In general, Star Trek franchises do not have this kind of courage (DS9 is the honorable exception, but it's also a freakish fluke in the family of ST shows), and there are stories they can't tell because they aren't willing to follow their own premises to their logical conclusions. And I'm sure if Firefly had backed down from some of its own premises and conclusions, it wouldn't have been cancelled, because it would look like Star Trek and the rest of mainstream television-SF. But then it wouldn't be Firefly, and I wouldn't be able to write this insanely long post about how intelligent it is.
Keep flying, Serenity.
no subject
Date: 2003-01-03 10:59 am (UTC)*snickers*
Very interesting post. The chain of command thing is no doubt very ingrained in the minds of Mal and Zoe, seeing as how they were military-types back in the day. The conflicts with this sort of attitude are readily apparent in the way Jayne, Wash, and Kaylee interact with their Captain. There's friction there, because those three are not military people and probably have no experience with the sort of chain of command necessary to run a ship. You can see this with Kaylee having her breakdown, Jayne betraying them all, and in Wash's jealously in not understanding his place on the ship nor the Captain's relationship with his wife. Even in the course of the far too few episodes we've seen, I can see that understanding starting to dawn on the three of them. It would probably make Mal's job a lot easier if he didn't have to say some variation of, "I'm not asking, I'm telling," all the time.
DS9 was a rarity and a beauty. Not as good as Babylon 5, of course, but few things are. In DS9, the Sisko (Sisco?) had the station well in hand (except for the times he took the entire senior staff out in the Defiant - who the heck was running the station?). Voyager was just silly most of the time, which is a shame because it had so much promise. The Star Trek franchise is far from being realistic, as you said.
*giggles* And I like Enterprise. You just can't set your expectations too high. They have a similar chain-of-command problem. Malcom Reed, who came from strict military training and is the ship's security/weapons expert, is always bashing heads with Sam... err.. Captain Archer, that is, because he's so lax on the that very issue. It's cute. They're cute. It's just like how I like Smallville, even though the writing is atrocious, because of the wonderful looks Lex keeps shooting at Clark. *giggles again*
At this point, I could go into a massive discussion about the wonderful realism of Babylon 5 and its keeping with attitudes proper on a military vessel, but I won't. That's a whole other post of monumental proportions. ^_^
no subject
Date: 2003-01-03 01:08 pm (UTC)I never watched B5, so sadly cannot comment.
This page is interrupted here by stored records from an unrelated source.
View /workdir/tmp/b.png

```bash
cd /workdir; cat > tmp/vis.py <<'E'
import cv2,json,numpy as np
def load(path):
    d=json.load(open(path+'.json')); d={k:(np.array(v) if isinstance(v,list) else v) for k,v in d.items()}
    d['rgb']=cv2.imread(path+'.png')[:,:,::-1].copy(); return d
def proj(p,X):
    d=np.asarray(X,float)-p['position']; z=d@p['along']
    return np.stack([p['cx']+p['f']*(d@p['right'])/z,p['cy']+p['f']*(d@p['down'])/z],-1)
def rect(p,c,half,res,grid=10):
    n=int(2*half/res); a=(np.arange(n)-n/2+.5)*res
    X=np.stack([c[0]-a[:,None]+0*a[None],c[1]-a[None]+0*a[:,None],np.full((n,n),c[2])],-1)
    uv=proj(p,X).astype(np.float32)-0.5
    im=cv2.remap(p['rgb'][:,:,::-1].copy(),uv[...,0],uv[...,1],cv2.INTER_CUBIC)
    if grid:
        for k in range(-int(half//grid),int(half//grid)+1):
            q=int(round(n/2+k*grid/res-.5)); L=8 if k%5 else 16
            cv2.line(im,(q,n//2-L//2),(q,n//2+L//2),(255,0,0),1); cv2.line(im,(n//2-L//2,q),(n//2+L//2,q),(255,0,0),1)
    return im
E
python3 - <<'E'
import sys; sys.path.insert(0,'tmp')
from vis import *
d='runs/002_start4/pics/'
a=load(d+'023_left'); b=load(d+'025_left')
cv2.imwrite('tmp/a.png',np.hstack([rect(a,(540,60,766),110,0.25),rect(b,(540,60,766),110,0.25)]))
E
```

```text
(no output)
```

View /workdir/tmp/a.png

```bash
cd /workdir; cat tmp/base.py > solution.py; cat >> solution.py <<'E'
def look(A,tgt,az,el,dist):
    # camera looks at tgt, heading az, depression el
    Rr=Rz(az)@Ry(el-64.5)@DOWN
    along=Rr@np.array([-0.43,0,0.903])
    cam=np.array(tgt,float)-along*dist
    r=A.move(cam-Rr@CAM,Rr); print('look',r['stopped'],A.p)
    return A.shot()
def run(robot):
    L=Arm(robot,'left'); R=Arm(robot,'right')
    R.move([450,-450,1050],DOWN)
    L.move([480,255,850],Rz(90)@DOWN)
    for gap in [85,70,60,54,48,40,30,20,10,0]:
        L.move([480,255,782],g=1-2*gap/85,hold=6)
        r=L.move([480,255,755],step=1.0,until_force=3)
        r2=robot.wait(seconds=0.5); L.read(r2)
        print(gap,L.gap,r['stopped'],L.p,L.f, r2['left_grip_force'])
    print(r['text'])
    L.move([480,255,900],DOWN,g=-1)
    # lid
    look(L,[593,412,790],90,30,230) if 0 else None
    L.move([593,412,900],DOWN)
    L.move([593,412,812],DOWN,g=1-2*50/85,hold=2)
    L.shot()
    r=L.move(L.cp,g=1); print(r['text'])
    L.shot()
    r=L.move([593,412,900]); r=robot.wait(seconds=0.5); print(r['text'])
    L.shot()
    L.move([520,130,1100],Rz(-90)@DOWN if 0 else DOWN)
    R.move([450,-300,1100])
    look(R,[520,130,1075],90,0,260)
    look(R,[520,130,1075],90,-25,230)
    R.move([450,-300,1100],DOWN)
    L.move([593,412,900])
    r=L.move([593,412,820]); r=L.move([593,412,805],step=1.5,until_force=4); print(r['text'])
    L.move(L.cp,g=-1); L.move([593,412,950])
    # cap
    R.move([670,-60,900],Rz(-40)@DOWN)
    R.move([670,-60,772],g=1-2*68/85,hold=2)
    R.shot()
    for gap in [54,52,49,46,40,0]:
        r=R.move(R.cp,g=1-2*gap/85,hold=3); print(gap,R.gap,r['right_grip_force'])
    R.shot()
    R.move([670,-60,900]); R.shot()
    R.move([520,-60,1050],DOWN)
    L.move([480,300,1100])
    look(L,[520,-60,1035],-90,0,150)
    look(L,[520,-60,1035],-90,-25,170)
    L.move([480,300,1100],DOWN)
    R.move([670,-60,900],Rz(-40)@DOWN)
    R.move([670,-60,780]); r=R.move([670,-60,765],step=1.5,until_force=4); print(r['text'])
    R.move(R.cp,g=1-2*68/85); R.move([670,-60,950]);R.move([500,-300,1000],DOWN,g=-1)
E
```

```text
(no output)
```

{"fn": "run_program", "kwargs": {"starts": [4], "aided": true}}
The trouble with ALL Star Trek franchises is that the reality of the premise and the situation and the characters' lives is always secondary to whatever story the writers want to tell. That flaw was endemic from the very beginning in TOS: what the hell are they thinking, letting the captain go beaming down to random unknown planets? I read somebody somewhere (Who? Where? Does this ring bells for anyone else?) making the point that what they should have done was focus the show on an away team, people whose JOB is to go down and see if anything's going to think they look like lunch. But it's too late for that, and Star Trek seems to be an irredeemably captain-focused show. And everything's too damn clean.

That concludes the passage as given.